1. Before the class, my questions were...
Updated: May 8
I came to this course with a big interest in Brecht, a very famous but mysterious figure…and I came with an awareness that many prevailing information and representation about Brecht are highly problematic, including lots of misunderstanding and clichés…
I brought with me also a great curiosity particularly about Brecht’s Learning Plays, an area lacking research, because of my background as a practitioner in drama-in-education, applied theatre and drama therapy…

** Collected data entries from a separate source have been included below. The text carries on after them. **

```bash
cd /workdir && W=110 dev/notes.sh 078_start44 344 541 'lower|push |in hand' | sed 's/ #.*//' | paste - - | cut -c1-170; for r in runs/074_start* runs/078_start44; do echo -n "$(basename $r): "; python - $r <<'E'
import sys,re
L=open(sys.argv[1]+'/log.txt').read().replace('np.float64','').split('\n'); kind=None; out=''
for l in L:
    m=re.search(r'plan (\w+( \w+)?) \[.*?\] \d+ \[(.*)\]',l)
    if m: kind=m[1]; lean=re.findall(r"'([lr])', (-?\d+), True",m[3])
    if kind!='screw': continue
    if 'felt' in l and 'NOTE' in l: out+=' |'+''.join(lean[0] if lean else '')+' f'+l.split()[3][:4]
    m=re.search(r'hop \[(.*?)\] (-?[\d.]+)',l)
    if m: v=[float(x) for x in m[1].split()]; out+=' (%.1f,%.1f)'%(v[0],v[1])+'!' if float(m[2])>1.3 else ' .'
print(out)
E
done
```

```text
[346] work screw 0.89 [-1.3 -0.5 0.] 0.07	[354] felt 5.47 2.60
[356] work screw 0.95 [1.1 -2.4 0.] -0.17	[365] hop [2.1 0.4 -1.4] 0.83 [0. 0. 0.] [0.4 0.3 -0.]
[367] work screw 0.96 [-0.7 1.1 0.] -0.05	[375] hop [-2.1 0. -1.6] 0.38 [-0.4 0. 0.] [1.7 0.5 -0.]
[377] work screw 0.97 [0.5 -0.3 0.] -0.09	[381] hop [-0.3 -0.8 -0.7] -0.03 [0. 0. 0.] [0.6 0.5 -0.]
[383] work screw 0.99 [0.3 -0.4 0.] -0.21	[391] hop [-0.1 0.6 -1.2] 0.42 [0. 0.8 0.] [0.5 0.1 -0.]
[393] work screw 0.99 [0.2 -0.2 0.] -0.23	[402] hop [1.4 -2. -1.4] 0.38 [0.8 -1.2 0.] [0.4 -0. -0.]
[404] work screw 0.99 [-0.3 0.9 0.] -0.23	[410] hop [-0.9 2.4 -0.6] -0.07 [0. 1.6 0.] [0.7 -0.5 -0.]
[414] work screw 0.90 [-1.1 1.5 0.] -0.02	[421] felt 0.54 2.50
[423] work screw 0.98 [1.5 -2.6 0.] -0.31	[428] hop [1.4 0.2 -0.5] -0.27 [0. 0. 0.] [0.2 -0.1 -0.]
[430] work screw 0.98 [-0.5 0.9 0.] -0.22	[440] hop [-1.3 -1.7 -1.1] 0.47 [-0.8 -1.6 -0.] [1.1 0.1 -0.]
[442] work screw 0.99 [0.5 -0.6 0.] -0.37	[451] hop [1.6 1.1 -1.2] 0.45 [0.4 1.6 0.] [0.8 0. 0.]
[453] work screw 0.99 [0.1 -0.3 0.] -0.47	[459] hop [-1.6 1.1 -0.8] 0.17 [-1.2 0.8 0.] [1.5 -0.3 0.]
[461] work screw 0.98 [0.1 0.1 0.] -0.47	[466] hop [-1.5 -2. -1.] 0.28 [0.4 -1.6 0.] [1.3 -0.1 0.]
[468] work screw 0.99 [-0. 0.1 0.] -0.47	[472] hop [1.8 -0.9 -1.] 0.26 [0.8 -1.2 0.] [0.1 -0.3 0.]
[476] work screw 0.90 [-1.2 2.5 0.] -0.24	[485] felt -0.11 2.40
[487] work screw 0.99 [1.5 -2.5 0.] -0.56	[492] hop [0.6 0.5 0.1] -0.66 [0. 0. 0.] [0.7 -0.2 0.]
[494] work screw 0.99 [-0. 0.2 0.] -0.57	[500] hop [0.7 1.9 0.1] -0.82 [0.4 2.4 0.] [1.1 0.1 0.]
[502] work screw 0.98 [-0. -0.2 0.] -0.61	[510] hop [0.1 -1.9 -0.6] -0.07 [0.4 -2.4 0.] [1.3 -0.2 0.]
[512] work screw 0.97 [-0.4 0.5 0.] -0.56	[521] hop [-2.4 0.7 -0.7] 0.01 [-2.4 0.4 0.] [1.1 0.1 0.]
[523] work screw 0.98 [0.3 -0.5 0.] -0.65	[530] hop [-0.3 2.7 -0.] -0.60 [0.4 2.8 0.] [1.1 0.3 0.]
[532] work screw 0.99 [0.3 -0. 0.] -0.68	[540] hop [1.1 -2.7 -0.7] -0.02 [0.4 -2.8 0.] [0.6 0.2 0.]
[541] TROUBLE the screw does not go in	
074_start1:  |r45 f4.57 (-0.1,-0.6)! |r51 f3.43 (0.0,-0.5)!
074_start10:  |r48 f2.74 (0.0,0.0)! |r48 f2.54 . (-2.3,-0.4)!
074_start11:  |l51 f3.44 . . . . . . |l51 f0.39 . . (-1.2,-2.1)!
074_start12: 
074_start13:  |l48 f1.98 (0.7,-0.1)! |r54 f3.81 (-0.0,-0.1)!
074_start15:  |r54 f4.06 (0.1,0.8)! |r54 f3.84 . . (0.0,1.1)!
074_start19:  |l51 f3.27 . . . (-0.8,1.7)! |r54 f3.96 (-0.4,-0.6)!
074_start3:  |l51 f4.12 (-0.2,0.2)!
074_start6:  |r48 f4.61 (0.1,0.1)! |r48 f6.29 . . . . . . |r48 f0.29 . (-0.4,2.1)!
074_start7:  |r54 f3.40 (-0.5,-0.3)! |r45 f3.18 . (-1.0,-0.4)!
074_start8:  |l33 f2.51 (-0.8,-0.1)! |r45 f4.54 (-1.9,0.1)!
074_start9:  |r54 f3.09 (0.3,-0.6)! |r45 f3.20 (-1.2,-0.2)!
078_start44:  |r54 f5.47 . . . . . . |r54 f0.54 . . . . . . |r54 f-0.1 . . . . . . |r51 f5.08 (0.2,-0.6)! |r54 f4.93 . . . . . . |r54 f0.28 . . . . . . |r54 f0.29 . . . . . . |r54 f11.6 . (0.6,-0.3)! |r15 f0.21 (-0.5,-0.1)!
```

Especially, more or less at the same period of time, Brecht was a pioneer, besides Moreno (the founder of Theatre of Spontaneity, Psychodrama, Sociodrama and Sociometry, an important root for many other applied theatres and action-methods in the latter half of the 20th century), proposing to put spectators into action, making them to experience drama/theatre as “spect-actor” (a term used by Boal later) for an in-and-out exploration leading to change—a change that has implications more than merely individual change, leading towards socio-political-cultural changes…
The main questions in my mind were:
1) Can Brecht’s idea/vision/theory/experiment of the learning plays inspire contemporary practices of applied theatre and any other theatre practices that do not satisfy with being an isolated pure art?
2) Can the accumulated practical experience and theorization of contemporary applied theatre practices contribute to Brecht’s vision/project of Learning Play, or be considered as an extension of this plan?
3) Can both Brecht’s learning play, as a critique and attempt to reform/revolutionize the mainstream theatre at his time, and different contemporary applied theatres inspire/inform my practices of theatre in the “art field” or “art industry”, now often constructed as something separated from the “applied field”?